The Gopachal rock-cut monuments are a part of nearly 100 Jain monuments found in and around the Gwalior city, but these are dated earlier than the Siddhachal Caves located about 2 km north of these monuments. Both monuments were defaced and desecrated around 1527 when the Emperor Babur ordered their destruction., Quote: "In 1527, the Urvahi Jinas were mutilated by the Mughal emperor Babar, a fact he records in his memoirs". Centuries later, the Jain community restored many of the statues by adding back stucco heads on the top of the damaged idols.

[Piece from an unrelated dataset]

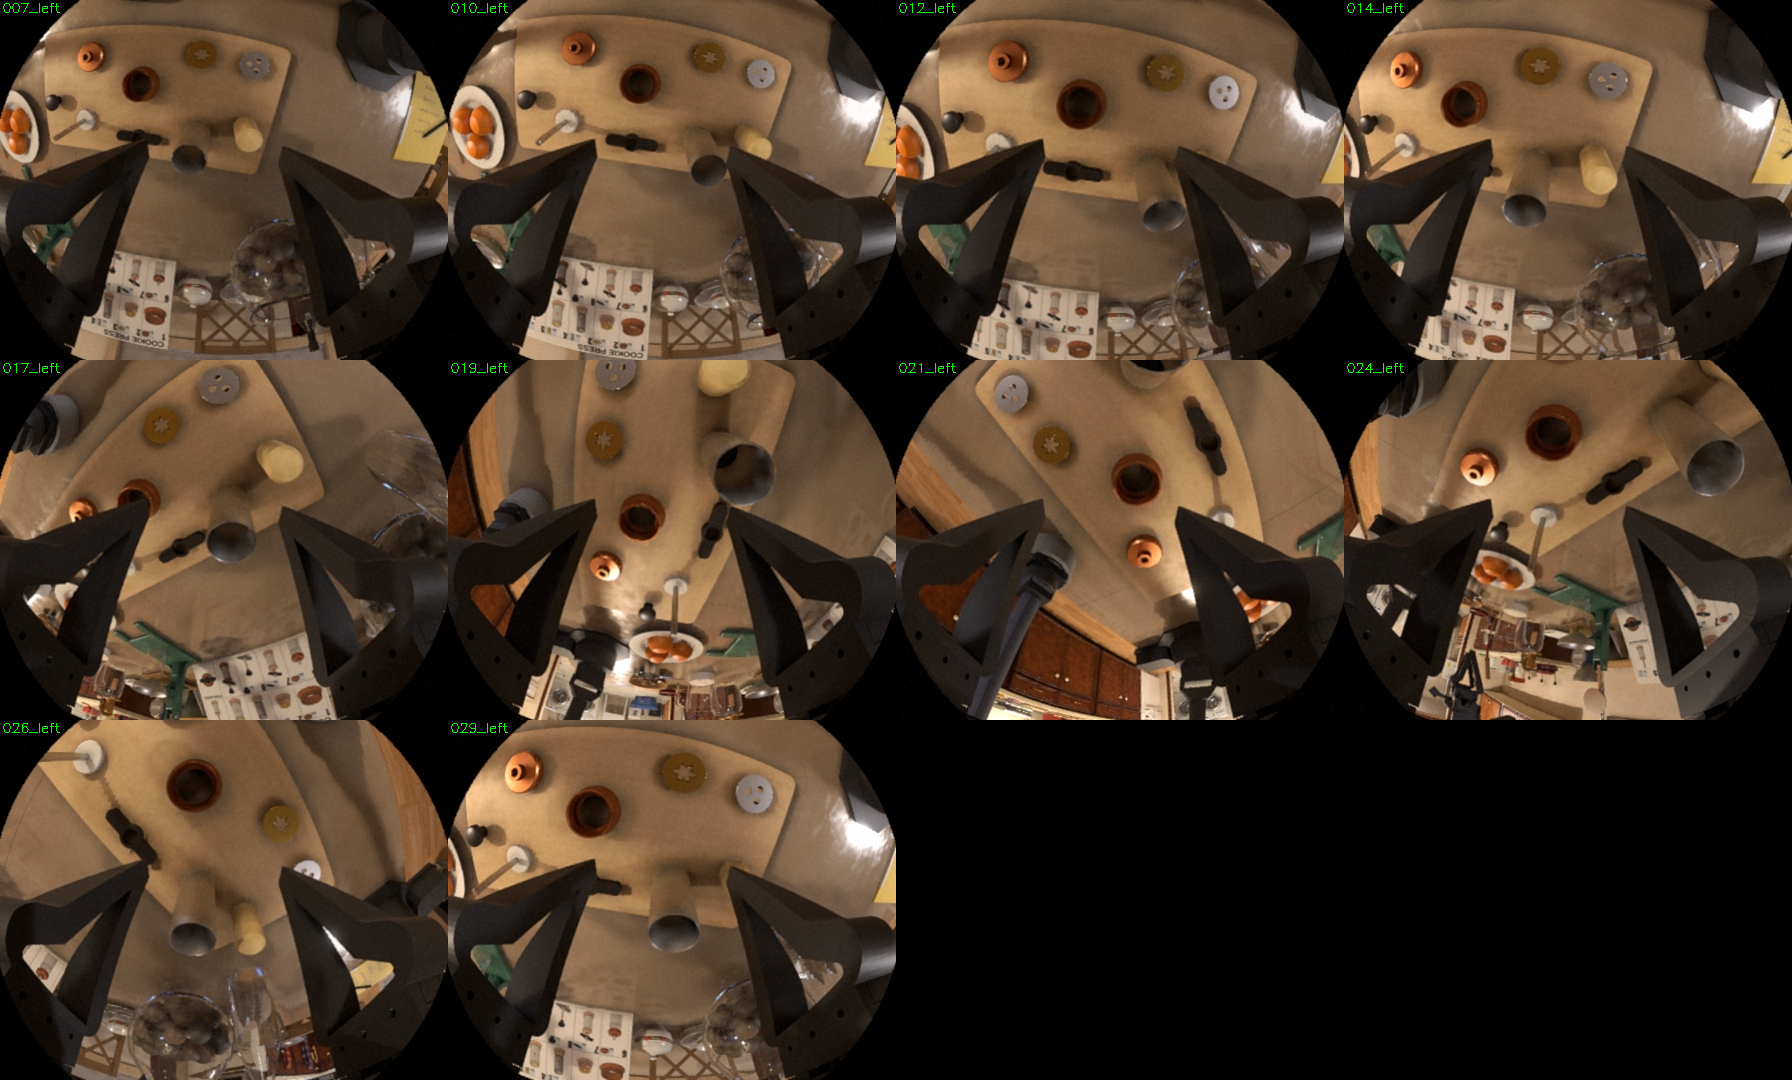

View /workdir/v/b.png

The prolific Apabhramsha author Raidhu was responsible for consecrating many of the Jain rock carved images as attested by multiple inscriptions. These include the two colossal images of Shri Adinatha (57 feet) and Shri Chandraprabhu.

Qutb ud-Din Aibak captured the fort from Pratihara in 1196 and held it until his death in 1210. Altmash captured the fort in 1232 and built the fortifications at the Urvahi gate. The Tomars acquired control in 1394 and held it until 1517.

Mughal Emperor Babur conquered Gwalior in AD 1527. Babar ordered the destruction of the Jain statues, as he mentions in his memoirs. The heads of the statues at Urvahi gate and the Ek Patthat ki Bawadi were damaged. The Urvahi gate sculptures were repaired at some later time by the local Jains. The South-West Group and North West group sculptures survived because they were in inconspicuous and hard to reach places and the Mughals kept control until Muhammad Shah. Scindias, took control in 1731. Shortly before that, Jain temples were constructed again in Gwalior city in 1704, including the Jain Golden Temple, Gwalior.

== Description ==
The Gopachal rock-cut monuments depict the Tirthankaras in seated or standing meditating positions. They are not as colossal as some of those found in the Siddhachal Caves, but they are big. The Gopachal monuments include standing and seated Shri Rishabhanatha (Adinatha), Neminatha, Parshvanatha and Shri Mahavirasvami.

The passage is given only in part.